Friday, May 23, 2008

Details, details


Life settles into a familiar rhythm so quickly, into a yin and yang, moving to and fro, working, sleeping, eating, handling chores and the unexpected spills and quicksilver moments that bring tears, smiles, sadness and laughter to every day. It takes so little to interrupt the rhythm and leave a void, a feeling of confused bemusement.

The raucous birds argued and gossiped, their cries and conversations carrying through the windows to spear directly into my dreams this morning, to rouse me from a discussion about writing, about a particular writer whose work is good but doesn't go far enough because there are no veins opened. Depression is a good subject, one guaranteed to prick the emotions and set trembling the emotional candle flame but only when the writer digs deep, opens a vein and engages his heart, and thus ours. Nothing written is any good unless it affects the emotions, engages the reader in such a way the experiences become familiar, echoes of personal experience, even if a faint echo. It's not that difficult to learn the mechanics of writing: punctuation, spelling, sentence construction, plot arc, characterization, movement, etc. That can be taught. There is no teacher for reaching the heart of a story, for playing the emotions. It's the different between a violinist or pianist with technical superiority and one who fudges and slurs their way through the difficult passages and still wrings tears or teases smiles from the listener.

I've read stories that were technically bad and yet the story held my interest because the writing had heart. The author made that most painful of sacrifices and opened a vein on the page. And there are movies when the actors say their lines well, imitate the emotions like a mime but fail to inhabit the character or the scene, becoming two-dimensional and flat. That is not to say that bombastic gesturing and emotional fireworks are necessary to draw the audience in; sometimes it is quite the opposite. A soft voice, minimal gestures and sometimes the way a person holds himself, his body language more eloquent than any deftly delivered line is all it takes to make the character, or the writing, come alive. That cannot be taught. It must be lived, learned and internalized.

I've always been a technically good writer, but until I let down my guard, broke through the thick glass wall between me and the audience and opened a vein, my writing was nothing special. It's the same for many well known writers. Technical superiority and experience in writing confers the belief that anything can be good, but it is a false sense of superiority and it's fairly easy to tell. Unfortunately, most of the publishing world is unaware that technical superiority is no substitute for writing with heart, writing that engages the senses with characters that live and breathe as though caught in an unguarded moment. Anyone can write and just about anyone can be published, especially these days when publishing can be a cheap operation, but the shining literary moments when characters inhabit all dimensions are few and far between. Those are the characters and writers that become classics, regardless of genre. Think about it for a moment. Go back through your memory files and list the characters that leap forward. Then reread their stories and I'll bet you find what it is that makes them special. That is what writing is about. That is what writing should be.

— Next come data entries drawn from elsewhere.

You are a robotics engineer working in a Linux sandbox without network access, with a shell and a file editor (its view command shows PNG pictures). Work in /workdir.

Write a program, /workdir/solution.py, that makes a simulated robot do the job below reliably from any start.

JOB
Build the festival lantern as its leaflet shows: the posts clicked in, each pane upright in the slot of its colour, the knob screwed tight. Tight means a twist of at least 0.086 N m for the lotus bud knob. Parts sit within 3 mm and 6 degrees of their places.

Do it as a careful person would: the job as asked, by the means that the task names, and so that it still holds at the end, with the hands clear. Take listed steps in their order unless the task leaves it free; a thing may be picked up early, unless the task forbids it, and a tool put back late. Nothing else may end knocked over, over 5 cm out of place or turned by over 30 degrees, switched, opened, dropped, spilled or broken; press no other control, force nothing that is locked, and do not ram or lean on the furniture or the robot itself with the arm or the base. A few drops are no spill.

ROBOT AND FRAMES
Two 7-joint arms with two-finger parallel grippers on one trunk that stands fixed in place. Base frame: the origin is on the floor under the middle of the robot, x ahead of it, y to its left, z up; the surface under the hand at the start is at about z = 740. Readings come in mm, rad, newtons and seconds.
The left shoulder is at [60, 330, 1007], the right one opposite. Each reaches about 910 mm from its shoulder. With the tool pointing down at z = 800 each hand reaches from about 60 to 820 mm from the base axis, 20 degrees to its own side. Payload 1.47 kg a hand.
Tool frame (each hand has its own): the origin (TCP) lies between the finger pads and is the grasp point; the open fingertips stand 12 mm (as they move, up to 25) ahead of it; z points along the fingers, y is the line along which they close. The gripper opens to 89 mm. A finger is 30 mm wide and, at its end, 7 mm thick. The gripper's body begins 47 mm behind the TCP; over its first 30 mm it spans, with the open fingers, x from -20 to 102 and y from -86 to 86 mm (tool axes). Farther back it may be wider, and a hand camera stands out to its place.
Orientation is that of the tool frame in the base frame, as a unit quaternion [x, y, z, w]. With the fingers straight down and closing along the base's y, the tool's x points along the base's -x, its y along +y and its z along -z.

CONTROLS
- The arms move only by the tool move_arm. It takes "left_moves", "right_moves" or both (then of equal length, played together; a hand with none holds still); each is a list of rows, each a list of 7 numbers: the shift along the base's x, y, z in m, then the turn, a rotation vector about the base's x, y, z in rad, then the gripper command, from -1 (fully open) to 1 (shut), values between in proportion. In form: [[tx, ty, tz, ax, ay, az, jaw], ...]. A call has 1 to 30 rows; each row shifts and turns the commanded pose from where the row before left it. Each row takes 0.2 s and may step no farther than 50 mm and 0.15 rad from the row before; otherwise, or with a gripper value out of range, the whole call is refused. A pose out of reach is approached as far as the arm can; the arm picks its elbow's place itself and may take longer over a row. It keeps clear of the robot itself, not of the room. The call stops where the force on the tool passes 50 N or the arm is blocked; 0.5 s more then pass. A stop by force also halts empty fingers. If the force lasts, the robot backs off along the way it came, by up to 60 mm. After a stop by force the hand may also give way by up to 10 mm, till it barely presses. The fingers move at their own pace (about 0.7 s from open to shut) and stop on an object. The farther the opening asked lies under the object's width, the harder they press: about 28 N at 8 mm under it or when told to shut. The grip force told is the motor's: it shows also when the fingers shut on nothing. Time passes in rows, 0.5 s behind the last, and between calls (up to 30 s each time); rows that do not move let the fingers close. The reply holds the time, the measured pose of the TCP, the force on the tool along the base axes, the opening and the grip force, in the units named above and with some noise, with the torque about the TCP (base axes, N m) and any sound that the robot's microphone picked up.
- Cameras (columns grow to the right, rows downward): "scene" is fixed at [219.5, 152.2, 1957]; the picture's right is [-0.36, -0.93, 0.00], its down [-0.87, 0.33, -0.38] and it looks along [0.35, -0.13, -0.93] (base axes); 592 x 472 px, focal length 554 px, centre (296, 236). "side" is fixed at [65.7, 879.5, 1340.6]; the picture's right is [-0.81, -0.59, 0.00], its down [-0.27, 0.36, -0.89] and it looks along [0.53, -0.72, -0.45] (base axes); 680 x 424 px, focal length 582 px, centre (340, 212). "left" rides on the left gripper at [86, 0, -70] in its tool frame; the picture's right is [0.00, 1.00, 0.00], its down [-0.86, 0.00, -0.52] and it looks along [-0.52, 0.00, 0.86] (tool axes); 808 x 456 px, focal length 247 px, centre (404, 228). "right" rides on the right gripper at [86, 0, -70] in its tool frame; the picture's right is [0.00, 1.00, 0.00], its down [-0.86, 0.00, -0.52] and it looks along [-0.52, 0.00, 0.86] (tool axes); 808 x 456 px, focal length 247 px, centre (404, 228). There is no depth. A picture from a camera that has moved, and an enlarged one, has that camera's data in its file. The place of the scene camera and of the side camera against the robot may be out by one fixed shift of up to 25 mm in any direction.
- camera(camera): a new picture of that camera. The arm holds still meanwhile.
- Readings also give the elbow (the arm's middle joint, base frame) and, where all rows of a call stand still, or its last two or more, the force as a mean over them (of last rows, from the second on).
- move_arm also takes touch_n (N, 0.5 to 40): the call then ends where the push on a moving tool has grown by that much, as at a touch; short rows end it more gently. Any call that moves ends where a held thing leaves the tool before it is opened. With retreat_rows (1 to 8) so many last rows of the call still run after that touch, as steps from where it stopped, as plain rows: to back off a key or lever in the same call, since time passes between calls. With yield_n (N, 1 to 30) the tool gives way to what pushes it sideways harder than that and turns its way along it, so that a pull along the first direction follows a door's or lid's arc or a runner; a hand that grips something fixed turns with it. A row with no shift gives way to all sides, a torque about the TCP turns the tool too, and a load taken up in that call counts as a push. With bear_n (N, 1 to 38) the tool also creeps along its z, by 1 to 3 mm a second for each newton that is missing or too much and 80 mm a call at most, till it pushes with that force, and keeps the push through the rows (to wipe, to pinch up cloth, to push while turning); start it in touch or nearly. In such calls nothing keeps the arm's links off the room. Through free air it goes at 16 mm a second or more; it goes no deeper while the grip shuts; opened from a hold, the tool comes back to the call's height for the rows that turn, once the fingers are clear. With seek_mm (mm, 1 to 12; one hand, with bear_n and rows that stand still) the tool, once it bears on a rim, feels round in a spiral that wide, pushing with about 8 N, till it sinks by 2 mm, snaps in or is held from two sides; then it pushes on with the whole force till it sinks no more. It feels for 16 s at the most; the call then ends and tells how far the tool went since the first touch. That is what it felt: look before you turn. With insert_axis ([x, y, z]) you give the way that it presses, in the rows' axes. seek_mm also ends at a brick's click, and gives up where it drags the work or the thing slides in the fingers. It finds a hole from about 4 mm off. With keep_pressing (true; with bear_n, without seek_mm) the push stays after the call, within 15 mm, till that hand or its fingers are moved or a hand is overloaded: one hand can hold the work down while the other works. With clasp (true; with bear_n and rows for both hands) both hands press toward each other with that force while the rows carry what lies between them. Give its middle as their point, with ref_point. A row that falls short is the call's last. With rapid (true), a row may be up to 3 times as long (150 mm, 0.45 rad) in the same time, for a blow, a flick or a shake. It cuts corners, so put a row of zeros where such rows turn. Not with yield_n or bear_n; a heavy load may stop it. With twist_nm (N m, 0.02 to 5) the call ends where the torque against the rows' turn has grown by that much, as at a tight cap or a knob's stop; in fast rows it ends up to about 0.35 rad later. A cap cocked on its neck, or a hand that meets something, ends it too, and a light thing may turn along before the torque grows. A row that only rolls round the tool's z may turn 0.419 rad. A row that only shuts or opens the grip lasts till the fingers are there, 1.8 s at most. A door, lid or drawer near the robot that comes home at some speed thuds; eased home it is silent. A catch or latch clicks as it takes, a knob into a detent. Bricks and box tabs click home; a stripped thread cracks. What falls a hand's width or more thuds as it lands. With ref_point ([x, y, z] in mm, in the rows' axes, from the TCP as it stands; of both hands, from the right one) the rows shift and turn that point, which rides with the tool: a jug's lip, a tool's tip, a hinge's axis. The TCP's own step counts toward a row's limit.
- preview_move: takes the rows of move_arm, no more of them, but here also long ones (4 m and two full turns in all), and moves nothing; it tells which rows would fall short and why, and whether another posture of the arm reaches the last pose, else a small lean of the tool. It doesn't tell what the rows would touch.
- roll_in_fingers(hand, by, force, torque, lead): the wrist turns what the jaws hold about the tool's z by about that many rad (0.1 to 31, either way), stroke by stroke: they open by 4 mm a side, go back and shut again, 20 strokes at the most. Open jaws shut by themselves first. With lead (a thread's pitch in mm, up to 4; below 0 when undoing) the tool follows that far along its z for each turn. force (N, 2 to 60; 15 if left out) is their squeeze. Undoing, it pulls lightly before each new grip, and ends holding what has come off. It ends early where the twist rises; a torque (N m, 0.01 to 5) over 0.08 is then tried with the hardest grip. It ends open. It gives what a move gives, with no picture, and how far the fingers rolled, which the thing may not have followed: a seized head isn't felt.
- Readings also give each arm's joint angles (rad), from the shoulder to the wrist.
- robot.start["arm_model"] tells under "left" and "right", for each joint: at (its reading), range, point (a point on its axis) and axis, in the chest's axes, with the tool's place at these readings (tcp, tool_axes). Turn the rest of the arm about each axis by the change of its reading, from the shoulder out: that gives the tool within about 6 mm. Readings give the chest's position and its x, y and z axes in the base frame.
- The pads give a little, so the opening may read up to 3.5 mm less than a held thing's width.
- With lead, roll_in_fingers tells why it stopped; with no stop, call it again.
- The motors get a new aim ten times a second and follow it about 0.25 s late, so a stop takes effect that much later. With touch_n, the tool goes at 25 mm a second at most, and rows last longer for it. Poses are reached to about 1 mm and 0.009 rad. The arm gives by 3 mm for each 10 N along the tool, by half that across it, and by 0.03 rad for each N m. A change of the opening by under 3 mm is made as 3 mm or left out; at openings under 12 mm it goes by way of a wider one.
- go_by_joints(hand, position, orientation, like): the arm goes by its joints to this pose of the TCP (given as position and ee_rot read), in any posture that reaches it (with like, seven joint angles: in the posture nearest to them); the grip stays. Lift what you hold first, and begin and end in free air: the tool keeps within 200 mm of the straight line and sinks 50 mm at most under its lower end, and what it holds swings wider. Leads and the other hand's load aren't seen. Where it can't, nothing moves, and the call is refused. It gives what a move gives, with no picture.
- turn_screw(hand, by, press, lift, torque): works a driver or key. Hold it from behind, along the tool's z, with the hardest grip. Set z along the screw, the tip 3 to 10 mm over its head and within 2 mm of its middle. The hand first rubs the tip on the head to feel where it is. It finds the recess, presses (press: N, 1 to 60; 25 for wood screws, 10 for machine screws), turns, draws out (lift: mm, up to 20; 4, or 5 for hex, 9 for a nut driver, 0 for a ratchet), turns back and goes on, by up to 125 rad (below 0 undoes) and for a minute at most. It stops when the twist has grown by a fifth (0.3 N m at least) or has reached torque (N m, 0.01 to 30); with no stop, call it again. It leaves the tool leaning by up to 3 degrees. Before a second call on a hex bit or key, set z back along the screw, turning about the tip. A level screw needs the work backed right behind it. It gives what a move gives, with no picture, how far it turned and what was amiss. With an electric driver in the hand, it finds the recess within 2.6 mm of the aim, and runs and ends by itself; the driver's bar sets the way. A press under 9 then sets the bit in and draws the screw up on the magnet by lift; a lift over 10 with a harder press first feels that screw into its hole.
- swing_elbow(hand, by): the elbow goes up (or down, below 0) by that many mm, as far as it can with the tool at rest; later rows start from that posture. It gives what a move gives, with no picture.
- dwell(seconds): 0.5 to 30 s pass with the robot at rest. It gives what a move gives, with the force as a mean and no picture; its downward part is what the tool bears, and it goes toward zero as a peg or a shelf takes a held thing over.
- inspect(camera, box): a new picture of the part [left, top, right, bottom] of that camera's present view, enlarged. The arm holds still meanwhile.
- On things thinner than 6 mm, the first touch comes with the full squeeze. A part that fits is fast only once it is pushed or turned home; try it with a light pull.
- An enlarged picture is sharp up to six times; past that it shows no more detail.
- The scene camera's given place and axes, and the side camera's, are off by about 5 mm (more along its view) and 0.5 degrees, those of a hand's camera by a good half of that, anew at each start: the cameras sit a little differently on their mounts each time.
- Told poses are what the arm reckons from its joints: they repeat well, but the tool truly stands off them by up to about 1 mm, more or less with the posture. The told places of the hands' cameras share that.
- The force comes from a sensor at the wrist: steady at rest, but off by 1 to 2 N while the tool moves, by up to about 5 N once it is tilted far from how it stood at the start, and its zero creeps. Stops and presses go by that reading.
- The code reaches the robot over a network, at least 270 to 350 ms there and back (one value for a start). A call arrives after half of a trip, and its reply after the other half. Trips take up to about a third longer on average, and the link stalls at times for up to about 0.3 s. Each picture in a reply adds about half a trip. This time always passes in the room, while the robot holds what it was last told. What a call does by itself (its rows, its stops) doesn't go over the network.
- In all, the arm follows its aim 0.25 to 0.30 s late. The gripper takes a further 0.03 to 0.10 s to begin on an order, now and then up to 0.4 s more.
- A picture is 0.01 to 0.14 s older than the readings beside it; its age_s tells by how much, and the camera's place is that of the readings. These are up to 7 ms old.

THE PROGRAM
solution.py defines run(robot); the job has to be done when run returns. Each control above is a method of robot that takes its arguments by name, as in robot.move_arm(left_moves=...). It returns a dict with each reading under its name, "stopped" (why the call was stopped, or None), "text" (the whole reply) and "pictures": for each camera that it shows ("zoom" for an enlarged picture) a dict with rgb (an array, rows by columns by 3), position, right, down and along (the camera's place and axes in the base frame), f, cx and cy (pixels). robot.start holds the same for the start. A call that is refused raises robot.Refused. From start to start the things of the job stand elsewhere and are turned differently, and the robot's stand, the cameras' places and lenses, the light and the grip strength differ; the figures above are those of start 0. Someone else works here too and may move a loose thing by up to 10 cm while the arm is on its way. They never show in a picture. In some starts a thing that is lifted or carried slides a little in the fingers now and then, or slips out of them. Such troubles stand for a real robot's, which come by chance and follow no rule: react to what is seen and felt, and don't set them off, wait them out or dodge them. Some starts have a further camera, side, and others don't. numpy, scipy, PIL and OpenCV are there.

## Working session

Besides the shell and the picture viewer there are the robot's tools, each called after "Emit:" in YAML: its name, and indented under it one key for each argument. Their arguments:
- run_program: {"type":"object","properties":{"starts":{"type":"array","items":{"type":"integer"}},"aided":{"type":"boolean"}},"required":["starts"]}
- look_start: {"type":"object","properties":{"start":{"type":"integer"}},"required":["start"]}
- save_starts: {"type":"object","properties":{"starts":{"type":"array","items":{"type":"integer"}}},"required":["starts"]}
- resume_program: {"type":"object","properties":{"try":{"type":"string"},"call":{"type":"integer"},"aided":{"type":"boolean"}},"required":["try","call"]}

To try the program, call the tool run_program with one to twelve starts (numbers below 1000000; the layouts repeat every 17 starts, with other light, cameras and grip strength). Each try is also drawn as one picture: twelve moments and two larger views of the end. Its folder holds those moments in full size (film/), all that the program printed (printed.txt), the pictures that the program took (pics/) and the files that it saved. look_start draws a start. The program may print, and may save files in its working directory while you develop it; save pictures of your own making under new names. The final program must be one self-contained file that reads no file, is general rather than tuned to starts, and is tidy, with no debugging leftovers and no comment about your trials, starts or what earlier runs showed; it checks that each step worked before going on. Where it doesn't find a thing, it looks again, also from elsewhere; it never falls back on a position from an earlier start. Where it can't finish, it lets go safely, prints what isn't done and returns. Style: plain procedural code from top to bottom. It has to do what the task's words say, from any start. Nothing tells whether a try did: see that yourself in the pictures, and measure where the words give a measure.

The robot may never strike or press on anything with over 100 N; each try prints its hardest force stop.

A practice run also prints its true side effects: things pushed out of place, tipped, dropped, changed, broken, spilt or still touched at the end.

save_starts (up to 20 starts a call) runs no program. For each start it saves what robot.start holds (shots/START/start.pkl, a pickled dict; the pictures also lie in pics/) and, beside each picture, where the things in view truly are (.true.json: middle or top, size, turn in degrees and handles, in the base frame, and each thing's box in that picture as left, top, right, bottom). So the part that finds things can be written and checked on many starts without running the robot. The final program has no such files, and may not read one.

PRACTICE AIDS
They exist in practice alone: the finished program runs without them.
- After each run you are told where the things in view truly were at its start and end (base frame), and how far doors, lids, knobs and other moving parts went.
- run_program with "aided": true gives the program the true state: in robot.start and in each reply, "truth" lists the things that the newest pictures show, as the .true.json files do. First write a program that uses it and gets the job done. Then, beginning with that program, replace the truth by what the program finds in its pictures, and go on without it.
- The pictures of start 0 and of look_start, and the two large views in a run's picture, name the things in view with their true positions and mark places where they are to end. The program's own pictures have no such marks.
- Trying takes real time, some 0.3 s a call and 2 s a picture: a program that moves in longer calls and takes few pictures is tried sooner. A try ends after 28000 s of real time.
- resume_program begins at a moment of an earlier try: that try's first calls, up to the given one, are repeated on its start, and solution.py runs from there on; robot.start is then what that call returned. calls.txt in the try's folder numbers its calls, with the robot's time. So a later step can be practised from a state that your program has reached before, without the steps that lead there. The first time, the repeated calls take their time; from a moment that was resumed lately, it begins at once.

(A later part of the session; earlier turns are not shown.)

I guess what kicked off this literary reverie was a surprise in my mailbox yesterday. I received a check for another anthology containing one of my stories. The book will be available at the beginning of July: Cup of Comfort for Cat Lovers. I drove over to cash the check and ran into a friend who surprised me with a gift, a housewarming gift: four wine glasses in four pastel shades, the very ones I've been eyeing for months. Serendipity. A thoughtful gesture from a caring and intuitive friend.

A moment like that can't be planned nor can the reactions. It's a magical surprise in the familiar rhythm of every day life with heart. The feelings of surprise and delight and the happiness of giving a gift to a friend can be manufactured and retold on the page, but it's the emotions behind the details that set the tone for the characters and the story. It's always in the details.

Like the sound of children going to school in the morning while the birds scold and chatter in the trees as the sun rises over the horizon and fires the trees with gold and crimson, when they're gone they leave a void, a sense of dissonance in the daily rhythms that something is missing or just different. It takes a while to define the missing element, to probe the tiny space where it once fit so securely, before a new rhythm falls into place. It is those moments between one rhythm and another, the emotional blip on the screen, that makes life special and surprising, and it is the writer who notices that transcends the mechanics and gets to the heart of the story and the audience. It's all in the details.